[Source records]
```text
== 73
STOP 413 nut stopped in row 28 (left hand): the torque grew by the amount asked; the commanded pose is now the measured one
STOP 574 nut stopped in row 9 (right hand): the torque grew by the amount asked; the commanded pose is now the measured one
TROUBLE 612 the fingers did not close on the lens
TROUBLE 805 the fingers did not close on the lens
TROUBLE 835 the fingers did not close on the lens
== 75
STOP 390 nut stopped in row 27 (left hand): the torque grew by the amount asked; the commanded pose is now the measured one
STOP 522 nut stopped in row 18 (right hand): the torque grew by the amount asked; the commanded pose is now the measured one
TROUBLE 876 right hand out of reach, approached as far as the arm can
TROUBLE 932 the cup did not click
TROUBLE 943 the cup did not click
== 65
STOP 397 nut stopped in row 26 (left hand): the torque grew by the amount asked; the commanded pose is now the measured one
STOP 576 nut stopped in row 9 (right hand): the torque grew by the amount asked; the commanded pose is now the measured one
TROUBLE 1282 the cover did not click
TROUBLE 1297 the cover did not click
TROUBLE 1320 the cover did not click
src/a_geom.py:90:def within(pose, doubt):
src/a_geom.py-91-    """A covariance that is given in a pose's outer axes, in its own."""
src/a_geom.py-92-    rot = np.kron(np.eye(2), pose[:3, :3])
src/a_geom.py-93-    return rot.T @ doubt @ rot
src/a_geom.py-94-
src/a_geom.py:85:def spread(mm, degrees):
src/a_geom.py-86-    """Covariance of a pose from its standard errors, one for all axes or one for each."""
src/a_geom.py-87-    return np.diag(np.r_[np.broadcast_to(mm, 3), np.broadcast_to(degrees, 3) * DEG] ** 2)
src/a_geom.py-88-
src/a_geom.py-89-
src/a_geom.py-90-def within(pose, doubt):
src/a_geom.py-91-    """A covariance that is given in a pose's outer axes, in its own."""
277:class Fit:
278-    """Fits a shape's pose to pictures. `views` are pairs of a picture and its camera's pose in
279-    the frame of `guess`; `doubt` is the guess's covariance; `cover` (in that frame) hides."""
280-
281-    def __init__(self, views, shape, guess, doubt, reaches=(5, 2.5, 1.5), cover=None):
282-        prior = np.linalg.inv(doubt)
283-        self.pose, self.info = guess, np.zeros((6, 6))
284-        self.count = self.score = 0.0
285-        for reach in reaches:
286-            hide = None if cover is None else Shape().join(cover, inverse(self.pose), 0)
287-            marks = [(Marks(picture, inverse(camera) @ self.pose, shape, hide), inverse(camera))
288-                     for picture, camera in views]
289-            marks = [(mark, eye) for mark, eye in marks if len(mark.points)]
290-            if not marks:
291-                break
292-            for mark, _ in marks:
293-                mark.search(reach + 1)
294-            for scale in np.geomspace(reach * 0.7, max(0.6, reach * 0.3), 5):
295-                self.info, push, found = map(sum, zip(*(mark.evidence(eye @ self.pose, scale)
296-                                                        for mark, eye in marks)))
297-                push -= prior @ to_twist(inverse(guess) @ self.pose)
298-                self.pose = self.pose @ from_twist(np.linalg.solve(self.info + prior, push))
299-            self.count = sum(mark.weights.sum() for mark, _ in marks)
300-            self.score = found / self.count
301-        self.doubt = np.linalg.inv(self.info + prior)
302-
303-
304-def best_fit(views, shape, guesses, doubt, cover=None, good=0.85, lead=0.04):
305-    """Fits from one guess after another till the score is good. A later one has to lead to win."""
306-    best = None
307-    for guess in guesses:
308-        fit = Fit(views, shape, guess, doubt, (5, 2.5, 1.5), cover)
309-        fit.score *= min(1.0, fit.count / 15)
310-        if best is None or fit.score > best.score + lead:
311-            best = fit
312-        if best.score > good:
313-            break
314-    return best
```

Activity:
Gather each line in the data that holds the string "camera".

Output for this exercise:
278-    """Fits a shape's pose to pictures. `views` are pairs of a picture and its camera's pose in
287-            marks = [(Marks(picture, inverse(camera) @ self.pose, shape, hide), inverse(camera))
288-                     for picture, camera in views]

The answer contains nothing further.